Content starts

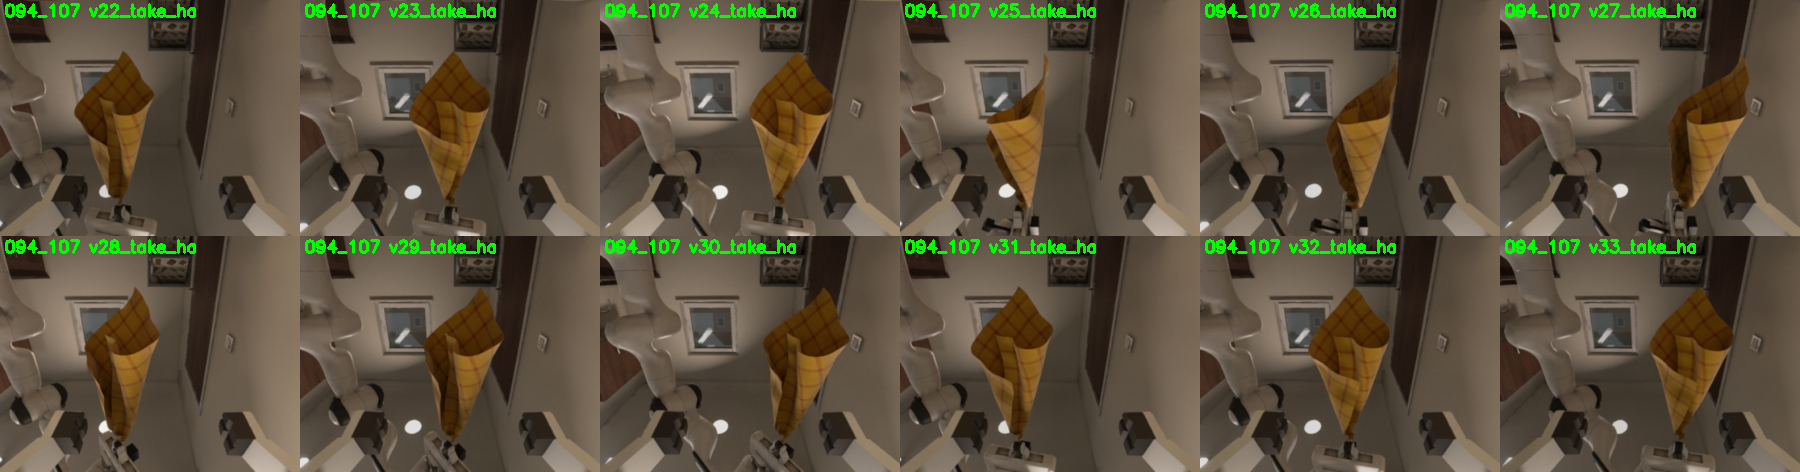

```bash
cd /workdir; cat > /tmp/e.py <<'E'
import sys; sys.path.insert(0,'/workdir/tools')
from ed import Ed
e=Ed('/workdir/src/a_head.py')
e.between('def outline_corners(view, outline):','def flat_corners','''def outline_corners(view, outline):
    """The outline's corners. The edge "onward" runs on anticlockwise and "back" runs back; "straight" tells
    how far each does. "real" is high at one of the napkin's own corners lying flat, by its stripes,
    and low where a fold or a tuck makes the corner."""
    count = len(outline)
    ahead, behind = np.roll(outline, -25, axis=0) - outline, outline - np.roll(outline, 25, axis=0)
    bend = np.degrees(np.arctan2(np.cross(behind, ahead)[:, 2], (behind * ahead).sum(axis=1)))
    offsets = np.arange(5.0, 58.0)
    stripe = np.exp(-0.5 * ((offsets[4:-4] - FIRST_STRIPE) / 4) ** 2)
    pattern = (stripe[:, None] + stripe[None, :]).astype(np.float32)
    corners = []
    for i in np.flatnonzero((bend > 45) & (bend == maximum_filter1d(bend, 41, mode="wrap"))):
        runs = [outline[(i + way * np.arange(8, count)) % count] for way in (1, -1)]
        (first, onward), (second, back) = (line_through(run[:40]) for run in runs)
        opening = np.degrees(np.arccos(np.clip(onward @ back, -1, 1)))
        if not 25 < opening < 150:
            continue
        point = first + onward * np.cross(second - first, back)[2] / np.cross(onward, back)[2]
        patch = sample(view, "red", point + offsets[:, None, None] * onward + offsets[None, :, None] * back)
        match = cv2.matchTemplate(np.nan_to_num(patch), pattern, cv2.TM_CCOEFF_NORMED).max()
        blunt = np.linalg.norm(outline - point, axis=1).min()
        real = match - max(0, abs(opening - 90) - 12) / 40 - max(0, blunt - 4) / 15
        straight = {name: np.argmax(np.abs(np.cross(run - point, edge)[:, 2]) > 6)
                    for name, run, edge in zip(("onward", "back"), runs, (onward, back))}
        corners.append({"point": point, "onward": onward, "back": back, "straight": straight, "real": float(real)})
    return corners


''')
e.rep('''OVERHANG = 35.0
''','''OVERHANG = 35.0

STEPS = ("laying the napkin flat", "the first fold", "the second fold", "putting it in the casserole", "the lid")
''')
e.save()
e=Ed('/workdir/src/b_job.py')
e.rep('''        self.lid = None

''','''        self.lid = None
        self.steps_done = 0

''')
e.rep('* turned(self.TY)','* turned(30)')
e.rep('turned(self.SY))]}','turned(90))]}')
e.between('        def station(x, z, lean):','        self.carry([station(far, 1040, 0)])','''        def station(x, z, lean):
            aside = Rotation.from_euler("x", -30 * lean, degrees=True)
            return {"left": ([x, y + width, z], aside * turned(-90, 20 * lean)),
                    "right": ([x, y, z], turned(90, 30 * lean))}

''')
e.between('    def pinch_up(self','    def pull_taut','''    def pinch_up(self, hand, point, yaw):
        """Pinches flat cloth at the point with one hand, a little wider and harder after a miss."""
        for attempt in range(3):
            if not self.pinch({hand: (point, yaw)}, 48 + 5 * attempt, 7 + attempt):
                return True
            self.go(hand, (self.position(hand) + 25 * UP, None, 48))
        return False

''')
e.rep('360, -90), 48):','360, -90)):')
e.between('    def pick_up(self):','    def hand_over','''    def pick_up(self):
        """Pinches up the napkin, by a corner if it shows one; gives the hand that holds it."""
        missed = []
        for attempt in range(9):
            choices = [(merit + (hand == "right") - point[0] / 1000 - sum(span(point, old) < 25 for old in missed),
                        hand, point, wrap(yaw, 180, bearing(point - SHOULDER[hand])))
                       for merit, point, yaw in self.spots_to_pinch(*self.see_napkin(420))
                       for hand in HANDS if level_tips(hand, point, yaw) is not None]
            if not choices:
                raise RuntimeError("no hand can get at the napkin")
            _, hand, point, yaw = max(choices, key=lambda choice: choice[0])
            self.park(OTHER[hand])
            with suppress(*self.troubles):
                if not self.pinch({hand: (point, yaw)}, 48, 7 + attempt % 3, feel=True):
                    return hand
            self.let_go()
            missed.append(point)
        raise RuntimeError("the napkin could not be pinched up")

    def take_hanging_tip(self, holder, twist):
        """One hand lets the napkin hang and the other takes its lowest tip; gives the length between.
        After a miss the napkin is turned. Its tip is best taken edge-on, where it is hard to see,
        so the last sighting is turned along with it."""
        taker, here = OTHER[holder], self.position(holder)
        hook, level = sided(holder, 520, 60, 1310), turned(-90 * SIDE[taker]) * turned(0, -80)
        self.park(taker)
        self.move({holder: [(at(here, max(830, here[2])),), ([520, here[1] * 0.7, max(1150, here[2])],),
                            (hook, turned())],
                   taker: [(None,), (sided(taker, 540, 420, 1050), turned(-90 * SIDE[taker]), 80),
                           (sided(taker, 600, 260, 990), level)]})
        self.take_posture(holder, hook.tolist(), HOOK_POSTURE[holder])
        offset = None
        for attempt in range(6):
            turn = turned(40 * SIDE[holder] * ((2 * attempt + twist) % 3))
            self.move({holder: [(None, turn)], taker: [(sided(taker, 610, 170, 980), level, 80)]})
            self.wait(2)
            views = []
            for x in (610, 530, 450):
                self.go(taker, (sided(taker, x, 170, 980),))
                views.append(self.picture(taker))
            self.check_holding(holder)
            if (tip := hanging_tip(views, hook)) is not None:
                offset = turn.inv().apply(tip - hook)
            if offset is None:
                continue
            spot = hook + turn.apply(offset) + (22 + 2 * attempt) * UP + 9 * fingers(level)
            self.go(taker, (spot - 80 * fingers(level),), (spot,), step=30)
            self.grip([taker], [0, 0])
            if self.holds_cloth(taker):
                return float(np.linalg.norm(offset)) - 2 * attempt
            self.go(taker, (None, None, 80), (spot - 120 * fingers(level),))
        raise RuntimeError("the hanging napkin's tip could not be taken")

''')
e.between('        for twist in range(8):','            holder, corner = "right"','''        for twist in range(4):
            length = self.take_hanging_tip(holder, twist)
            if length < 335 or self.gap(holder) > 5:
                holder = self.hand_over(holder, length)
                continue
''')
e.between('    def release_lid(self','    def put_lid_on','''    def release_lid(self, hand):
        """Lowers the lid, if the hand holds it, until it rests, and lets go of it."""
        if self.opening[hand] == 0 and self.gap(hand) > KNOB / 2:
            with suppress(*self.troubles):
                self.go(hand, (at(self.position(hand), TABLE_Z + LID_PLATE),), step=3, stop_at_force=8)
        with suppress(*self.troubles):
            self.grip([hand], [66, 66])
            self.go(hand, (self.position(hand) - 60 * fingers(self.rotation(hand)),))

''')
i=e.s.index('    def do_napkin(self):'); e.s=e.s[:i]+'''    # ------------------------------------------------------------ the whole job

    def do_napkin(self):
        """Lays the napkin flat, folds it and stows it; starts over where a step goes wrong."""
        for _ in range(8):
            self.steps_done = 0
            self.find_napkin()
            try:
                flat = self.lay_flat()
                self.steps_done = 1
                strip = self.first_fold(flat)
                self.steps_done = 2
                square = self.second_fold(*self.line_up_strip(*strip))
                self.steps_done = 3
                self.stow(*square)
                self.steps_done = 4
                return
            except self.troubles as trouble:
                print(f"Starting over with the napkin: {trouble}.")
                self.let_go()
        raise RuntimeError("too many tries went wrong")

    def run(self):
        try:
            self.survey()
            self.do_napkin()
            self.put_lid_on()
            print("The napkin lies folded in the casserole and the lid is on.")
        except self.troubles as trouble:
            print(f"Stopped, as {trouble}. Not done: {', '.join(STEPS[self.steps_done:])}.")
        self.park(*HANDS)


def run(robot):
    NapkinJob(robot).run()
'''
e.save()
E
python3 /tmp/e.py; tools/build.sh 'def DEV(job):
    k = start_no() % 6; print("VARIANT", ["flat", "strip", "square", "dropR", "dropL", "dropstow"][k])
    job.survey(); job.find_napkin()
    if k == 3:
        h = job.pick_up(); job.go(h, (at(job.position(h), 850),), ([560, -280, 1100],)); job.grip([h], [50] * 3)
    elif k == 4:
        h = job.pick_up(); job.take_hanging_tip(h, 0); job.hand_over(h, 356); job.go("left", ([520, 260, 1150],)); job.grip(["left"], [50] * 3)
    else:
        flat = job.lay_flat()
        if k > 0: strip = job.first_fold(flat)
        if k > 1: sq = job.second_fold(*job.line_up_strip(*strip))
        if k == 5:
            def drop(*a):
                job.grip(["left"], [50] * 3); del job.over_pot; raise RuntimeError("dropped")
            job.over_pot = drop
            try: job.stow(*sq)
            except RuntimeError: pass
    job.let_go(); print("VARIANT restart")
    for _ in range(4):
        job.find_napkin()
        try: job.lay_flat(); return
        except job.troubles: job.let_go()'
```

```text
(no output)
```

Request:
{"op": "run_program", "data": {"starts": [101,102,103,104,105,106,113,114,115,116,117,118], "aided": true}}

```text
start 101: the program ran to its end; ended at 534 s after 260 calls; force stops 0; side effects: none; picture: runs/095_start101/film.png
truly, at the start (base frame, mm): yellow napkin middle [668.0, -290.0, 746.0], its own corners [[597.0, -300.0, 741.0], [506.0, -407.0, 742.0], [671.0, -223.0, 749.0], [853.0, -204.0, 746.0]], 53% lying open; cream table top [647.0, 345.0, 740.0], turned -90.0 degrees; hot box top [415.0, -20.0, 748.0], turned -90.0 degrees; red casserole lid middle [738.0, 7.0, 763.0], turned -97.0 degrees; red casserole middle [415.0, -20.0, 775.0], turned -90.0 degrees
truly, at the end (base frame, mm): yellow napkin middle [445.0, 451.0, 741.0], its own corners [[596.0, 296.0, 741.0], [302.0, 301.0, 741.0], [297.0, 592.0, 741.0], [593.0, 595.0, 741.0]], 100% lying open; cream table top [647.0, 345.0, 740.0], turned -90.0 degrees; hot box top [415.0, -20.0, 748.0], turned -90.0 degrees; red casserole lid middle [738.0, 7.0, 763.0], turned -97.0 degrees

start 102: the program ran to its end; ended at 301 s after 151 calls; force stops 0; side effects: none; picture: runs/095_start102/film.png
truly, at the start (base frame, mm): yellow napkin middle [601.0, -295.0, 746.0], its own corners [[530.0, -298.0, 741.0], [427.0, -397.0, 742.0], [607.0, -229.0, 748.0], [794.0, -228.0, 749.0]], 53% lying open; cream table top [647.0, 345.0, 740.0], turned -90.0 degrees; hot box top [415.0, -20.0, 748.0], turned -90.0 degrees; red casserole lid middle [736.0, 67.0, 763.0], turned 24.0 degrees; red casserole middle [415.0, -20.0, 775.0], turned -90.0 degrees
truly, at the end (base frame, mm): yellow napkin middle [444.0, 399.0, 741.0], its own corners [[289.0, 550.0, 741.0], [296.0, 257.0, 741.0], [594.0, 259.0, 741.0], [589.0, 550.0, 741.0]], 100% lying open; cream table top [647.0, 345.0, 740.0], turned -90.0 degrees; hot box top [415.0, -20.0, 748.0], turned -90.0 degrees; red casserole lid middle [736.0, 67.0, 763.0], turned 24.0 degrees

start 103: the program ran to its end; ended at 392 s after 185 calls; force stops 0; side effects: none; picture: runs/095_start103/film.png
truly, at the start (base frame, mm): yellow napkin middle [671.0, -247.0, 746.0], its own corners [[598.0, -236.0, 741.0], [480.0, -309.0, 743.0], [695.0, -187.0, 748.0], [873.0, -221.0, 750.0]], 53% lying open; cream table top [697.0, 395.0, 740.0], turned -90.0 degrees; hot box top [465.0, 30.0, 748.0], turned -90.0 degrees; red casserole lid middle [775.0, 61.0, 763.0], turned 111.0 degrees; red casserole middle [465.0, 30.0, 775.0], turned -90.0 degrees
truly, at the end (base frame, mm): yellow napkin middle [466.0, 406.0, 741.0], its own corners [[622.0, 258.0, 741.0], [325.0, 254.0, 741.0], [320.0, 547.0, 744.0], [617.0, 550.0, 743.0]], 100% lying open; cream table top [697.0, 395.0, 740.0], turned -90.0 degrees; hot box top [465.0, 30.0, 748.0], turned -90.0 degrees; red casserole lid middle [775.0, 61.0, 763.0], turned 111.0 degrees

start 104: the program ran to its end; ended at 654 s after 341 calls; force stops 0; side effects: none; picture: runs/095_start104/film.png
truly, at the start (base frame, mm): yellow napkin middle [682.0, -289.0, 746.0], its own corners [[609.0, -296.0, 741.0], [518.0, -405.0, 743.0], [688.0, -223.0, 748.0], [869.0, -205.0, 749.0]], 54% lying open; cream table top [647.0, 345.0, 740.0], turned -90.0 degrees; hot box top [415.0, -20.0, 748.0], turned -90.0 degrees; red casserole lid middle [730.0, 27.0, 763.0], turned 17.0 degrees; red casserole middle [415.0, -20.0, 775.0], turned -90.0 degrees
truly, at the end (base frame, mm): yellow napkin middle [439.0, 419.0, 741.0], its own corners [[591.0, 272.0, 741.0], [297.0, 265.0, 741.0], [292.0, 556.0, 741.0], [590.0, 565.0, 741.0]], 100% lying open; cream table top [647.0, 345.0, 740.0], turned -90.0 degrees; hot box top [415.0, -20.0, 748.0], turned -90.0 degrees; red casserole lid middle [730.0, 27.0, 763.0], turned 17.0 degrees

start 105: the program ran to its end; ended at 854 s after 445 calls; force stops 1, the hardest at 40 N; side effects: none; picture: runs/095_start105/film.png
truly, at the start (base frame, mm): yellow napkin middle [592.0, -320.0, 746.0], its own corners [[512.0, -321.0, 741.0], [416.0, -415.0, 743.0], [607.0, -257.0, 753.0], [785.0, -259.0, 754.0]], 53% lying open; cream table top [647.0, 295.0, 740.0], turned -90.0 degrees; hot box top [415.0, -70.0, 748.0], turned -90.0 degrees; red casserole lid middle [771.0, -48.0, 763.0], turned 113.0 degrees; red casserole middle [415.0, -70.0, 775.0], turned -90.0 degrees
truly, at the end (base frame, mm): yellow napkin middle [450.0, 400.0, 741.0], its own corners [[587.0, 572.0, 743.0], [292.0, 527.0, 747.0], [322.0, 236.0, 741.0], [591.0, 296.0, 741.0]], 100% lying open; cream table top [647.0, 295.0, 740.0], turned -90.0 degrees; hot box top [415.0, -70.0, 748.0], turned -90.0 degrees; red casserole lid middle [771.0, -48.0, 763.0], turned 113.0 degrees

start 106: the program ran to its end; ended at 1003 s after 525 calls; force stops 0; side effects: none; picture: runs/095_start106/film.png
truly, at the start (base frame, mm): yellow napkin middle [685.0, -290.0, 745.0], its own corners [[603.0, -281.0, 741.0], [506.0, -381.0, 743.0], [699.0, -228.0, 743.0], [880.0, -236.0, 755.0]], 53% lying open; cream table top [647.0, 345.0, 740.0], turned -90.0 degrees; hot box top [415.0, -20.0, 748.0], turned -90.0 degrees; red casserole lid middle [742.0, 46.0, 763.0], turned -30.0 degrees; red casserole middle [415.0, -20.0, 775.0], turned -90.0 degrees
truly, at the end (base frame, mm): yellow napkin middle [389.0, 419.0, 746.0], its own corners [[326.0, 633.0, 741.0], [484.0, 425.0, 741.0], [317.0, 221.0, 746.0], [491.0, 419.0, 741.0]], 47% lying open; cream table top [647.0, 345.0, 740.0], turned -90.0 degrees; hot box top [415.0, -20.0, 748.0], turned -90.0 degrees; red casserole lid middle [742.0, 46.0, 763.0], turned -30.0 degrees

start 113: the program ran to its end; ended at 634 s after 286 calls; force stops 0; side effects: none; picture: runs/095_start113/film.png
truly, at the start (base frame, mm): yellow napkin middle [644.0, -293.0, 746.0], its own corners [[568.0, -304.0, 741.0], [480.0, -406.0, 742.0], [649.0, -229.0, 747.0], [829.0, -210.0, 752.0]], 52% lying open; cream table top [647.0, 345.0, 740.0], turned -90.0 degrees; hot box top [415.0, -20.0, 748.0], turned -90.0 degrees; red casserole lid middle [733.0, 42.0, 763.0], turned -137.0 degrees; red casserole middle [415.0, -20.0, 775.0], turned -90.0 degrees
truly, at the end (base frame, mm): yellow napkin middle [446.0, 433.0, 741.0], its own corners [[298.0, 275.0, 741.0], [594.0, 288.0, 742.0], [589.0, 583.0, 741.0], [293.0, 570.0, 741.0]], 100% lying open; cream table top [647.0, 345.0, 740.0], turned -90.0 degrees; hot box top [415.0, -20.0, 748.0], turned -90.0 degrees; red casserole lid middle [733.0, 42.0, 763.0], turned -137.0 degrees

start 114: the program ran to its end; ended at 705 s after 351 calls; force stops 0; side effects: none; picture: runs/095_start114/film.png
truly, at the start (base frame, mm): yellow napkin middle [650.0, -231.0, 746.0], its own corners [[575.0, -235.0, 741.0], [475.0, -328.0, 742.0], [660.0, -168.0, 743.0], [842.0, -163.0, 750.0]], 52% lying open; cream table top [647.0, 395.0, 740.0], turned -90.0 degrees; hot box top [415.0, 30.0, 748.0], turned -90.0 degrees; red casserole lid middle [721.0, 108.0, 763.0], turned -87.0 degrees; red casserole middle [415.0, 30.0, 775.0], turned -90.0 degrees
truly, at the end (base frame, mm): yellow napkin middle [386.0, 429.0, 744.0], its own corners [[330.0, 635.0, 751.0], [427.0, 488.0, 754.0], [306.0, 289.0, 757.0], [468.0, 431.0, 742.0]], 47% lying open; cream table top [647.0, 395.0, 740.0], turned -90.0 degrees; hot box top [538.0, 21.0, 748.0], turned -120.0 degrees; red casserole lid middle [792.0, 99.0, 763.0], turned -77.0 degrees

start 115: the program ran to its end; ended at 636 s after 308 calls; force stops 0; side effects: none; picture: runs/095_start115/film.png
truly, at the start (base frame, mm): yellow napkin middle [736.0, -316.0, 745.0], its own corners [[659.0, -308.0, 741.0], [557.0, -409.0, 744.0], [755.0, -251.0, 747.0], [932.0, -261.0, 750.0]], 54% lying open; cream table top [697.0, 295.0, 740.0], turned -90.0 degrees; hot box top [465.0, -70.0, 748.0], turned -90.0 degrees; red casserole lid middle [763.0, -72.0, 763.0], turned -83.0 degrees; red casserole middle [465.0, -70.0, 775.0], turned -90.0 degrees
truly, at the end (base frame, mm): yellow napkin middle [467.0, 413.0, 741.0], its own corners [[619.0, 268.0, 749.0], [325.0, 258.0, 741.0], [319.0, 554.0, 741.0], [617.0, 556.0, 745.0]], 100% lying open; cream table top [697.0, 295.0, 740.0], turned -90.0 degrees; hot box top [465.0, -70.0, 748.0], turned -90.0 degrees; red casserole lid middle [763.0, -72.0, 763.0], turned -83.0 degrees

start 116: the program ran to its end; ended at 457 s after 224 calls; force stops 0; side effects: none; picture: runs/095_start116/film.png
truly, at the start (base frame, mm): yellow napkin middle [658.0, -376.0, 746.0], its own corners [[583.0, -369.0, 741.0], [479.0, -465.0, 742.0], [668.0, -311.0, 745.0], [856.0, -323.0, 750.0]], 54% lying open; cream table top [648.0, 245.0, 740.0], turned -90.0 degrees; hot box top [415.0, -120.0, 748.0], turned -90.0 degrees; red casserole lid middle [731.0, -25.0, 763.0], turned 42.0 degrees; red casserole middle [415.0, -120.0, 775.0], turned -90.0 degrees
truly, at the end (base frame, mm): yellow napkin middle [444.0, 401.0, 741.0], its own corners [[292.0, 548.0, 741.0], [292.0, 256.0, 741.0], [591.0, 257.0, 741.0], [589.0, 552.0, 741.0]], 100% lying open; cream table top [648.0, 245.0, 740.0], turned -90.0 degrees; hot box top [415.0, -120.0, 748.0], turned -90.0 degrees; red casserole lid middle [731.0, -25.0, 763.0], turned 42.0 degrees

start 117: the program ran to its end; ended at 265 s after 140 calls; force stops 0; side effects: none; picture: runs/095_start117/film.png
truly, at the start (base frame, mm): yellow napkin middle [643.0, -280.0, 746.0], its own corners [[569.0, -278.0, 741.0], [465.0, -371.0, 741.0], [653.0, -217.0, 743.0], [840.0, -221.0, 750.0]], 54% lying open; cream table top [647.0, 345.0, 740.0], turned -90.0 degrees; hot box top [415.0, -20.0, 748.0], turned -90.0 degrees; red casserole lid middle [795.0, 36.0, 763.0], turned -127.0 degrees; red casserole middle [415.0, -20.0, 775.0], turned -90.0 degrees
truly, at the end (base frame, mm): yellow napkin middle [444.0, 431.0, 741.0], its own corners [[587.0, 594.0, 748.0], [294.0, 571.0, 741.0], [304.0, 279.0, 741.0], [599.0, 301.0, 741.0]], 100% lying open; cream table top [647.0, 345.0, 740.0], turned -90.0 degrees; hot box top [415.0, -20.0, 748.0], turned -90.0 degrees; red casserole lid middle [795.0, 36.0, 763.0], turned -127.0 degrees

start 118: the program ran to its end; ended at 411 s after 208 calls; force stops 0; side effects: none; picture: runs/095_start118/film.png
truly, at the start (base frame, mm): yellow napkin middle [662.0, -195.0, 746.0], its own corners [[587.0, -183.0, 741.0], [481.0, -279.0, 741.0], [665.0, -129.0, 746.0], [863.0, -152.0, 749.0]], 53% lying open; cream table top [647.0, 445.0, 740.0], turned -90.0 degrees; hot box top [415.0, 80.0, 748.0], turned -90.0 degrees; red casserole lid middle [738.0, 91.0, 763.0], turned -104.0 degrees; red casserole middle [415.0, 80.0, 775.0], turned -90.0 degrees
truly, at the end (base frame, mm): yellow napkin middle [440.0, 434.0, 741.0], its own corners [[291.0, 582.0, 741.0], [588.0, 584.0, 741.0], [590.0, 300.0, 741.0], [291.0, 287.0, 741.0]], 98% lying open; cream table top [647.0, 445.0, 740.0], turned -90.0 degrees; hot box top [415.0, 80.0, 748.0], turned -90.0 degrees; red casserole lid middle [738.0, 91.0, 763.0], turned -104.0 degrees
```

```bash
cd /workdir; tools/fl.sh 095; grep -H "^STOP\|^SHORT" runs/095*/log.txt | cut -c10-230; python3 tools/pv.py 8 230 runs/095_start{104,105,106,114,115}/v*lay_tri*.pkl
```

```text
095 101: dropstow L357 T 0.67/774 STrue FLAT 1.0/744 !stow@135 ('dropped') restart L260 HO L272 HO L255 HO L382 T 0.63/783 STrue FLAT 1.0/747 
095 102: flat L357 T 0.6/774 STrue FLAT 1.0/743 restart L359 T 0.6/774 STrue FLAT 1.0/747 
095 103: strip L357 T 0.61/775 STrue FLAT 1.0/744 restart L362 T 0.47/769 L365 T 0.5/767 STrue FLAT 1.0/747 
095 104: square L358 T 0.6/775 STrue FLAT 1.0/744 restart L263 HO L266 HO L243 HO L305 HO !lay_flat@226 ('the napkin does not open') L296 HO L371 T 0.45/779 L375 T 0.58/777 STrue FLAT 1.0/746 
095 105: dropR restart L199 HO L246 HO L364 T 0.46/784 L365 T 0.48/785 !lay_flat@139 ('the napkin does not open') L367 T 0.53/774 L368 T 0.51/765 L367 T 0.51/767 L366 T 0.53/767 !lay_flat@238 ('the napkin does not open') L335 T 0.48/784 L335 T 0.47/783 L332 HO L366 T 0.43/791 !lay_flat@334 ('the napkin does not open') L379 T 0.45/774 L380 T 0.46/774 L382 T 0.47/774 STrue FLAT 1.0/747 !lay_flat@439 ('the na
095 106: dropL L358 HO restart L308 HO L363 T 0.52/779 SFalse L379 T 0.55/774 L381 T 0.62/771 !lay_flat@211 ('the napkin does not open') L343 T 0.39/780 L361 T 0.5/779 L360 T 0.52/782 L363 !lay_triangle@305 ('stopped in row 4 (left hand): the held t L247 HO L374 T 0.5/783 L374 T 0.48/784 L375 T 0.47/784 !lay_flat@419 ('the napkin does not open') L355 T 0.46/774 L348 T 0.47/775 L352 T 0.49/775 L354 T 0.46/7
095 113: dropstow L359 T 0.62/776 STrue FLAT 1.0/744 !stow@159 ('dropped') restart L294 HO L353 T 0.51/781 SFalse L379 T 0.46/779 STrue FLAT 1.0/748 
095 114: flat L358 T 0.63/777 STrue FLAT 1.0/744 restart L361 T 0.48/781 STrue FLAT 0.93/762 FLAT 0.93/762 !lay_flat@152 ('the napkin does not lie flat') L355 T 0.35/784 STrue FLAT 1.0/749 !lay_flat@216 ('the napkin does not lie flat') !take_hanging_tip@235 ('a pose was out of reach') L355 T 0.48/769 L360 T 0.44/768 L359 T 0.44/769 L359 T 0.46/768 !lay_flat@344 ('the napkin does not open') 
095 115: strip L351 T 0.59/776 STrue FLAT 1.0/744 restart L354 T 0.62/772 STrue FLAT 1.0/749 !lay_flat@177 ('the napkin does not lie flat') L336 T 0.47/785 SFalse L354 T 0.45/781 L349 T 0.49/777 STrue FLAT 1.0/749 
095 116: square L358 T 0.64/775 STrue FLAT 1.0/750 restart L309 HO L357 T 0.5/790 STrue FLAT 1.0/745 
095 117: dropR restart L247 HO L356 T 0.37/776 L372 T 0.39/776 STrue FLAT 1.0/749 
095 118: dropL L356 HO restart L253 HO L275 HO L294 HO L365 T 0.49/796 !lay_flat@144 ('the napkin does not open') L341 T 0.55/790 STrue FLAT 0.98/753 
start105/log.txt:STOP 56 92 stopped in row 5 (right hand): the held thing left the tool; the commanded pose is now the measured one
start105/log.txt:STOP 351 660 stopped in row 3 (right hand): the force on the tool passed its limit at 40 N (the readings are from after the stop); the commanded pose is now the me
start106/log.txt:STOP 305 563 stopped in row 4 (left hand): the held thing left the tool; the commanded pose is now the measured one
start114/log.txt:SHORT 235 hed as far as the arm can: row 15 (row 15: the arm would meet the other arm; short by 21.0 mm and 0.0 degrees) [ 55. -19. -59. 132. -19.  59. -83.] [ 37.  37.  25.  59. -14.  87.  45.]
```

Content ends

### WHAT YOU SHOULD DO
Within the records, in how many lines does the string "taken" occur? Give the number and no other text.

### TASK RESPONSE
2